Prosesi penyampaian lamaran pun dilaksanakan dengan khidmat. Prabu Klono
Sewandono, dengan segala wibawanya, secara resmi menyampaikan niat tulusnya
untuk mempersunting Sang Putri Kembang Kediri, Dewi Sanggalangit, dan
memboyongnya ke Ponorogo.
Namun, di luar dugaan, Dewi
Sanggalangit mengajukan dua syarat yang harus dipenuhi oleh Prabu Klono
Sewandono. Syarat-syarat tersebut bukanlah permintaan harta benda, melainkan
sesuatu yang terdengar sangat aneh dan mustahil untuk diwujudkan. Syarat ini
sesungguhnya adalah sebuah ujian untuk mengukur seberapa besar kesungguhan dan
kesaktian sang Raja dari Ponorogo tersebut.

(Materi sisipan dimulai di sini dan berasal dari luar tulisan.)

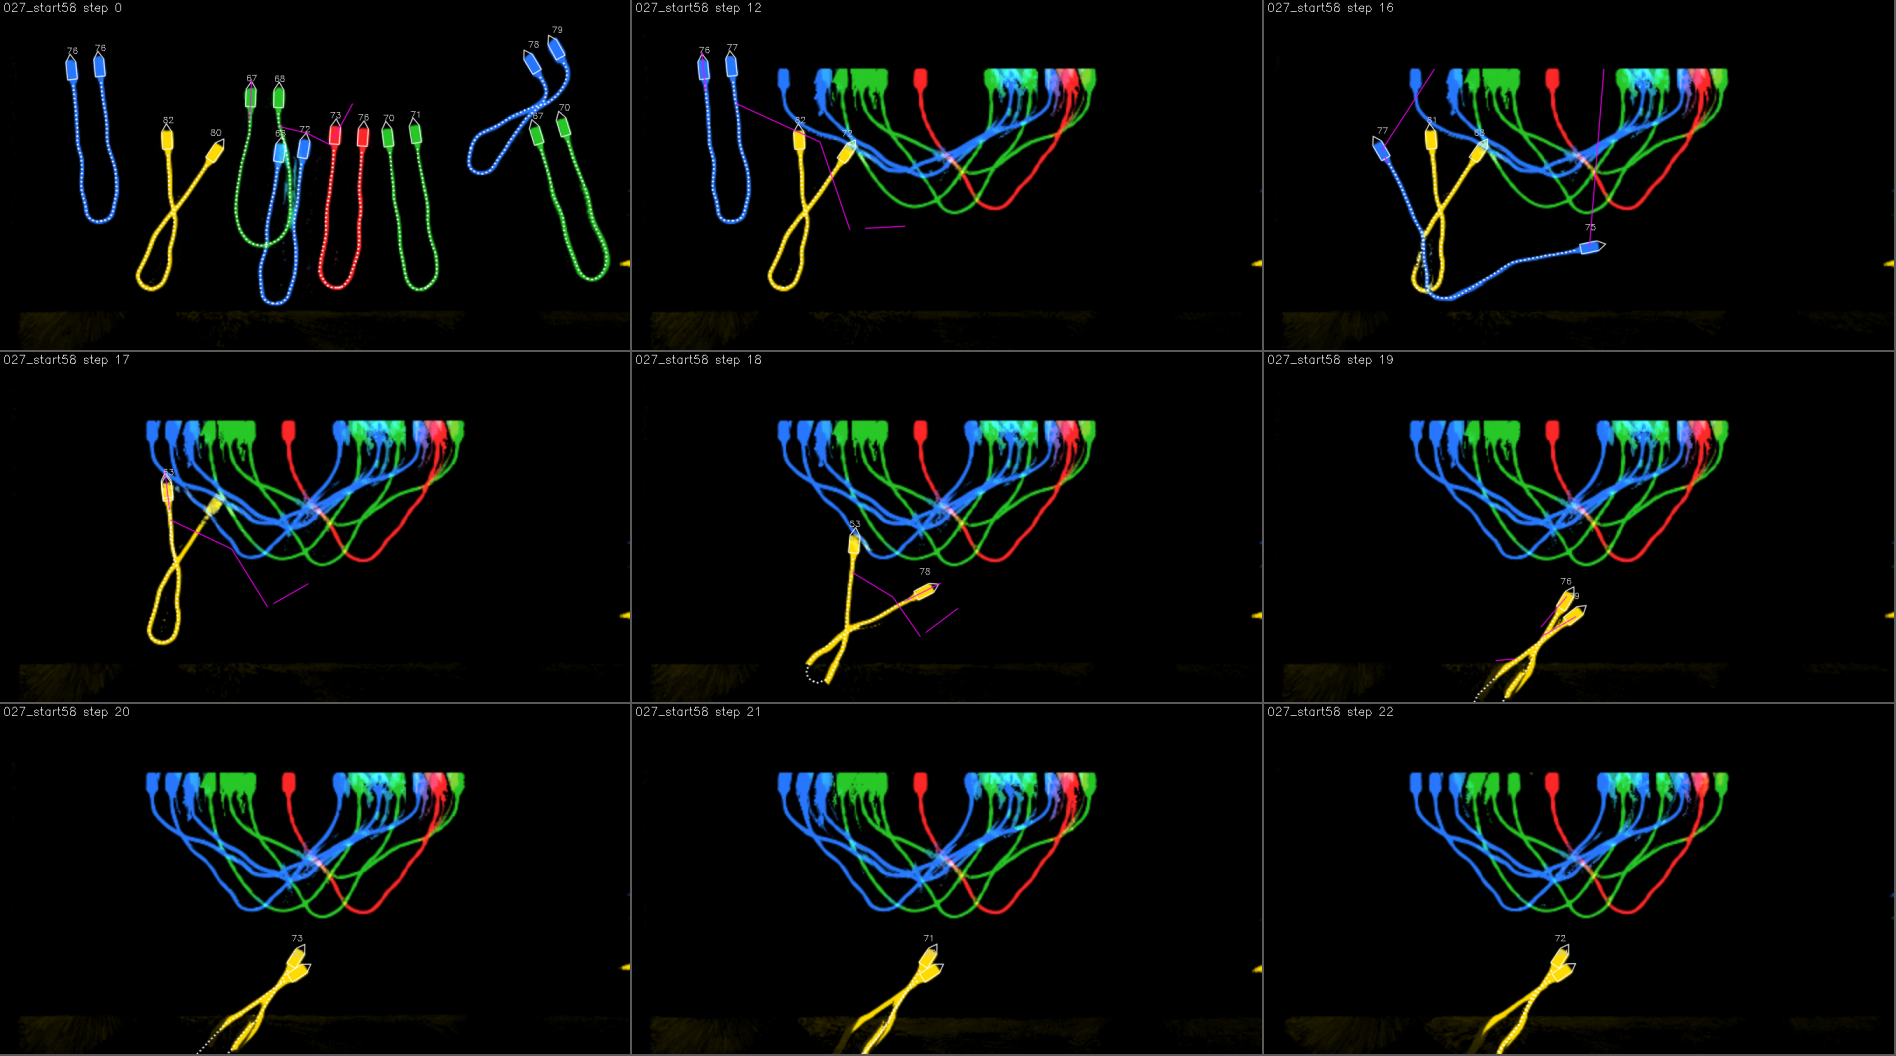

Syarat pertama adalah permintaan
untuk diciptakannya sebuah tontonan atau pertunjukan baru yang belum pernah ada
sebelumnya. Pertunjukan tersebut harus menampilkan barisan prajurit penunggang
kuda kembar yang berjumlah seratus empat puluh empat orang. Para penari ini
harus bergerak dengan gerak yang indah dan kompak, menciptakan sebuah
pemandangan yang spektakuler untuk dijadikan iring-iringan dalam arak-arakan pengantin
nantinya.
Syarat kedua adalah syarat yang
paling berat. Sang putri meminta Prabu Klono Sewandono untuk menghadirkan
seekor binatang berkepala dua. Binatang aneh tersebut harus berwujud seekor
harimau atau singa yang sangat ganas, namun di atas kepalanya hinggap seekor
burung merak yang selalu mengembangkan ekornya yang indah. Binatang gaib ini
harus dapat ditaklukkan dan dibawa hidup-hidup ke hadapannya di Kerajaan
Kediri.
Mendengar kedua syarat tersebut,
Prabu Klono Sewandono dan Patih Bujang Ganong tertegun. Syarat itu benar-benar
di luar nalar. Namun, sebagai seorang raja dari tanah Ponorogo yang pantang
menyerah dan penuh keyakinan, Prabu Klono Sewandono menerima tantangan tersebut
dengan hati yang teguh. Ia berjanji akan kembali dari Ponorogo dengan membawa
semua yang disyaratkan oleh sang putri.
Setelah kembali ke Ponorogo,
Prabu Klono Sewandono tidak lantas bertindak gegabah. Ia mengajak Patih Bujang
Ganong untuk berdiskusi dan menafsirkan makna tersembunyi di balik permintaan
aneh Dewi Sanggalangit. Bujang Ganong yang cerdik segera menyadari bahwa syarat
tersebut adalah sebuah sindiran atau pasemon yang sangat dalam maknanya, yang
ditujukan kepada Kerajaan Majapahit, kekuatan besar yang saat itu berkuasa di
tanah Jawa.
Patih Bujang Ganong menjelaskan
tafsirannya. Barisan seratus empat puluh empat penunggang kuda kembar adalah
lambang dari kekuatan pasukan kavaleri Majapahit. Ini adalah tantangan bagi
Wengker untuk menunjukkan bahwa mereka mampu menandingi kekuatan militer
tersebut. Sedangkan binatang berkepala dua adalah perlambang dari Raja
Majapahit, Prabu Kertabhumi, yang kuat laksana singa namun dianggap terlalu
dipengaruhi oleh permaisurinya yang dari Champa, yang dilambangkan oleh burung
merak.
Dari pemahaman inilah lahir
sebuah semangat perlawanan yang dibalut dalam wujud kesenian. Prabu Klono
Sewandono sadar bahwa ia tidak hanya sedang berjuang untuk mendapatkan cinta,
tetapi juga sedang menyuarakan sebuah kritik politik atas nama rakyat Ponorogo.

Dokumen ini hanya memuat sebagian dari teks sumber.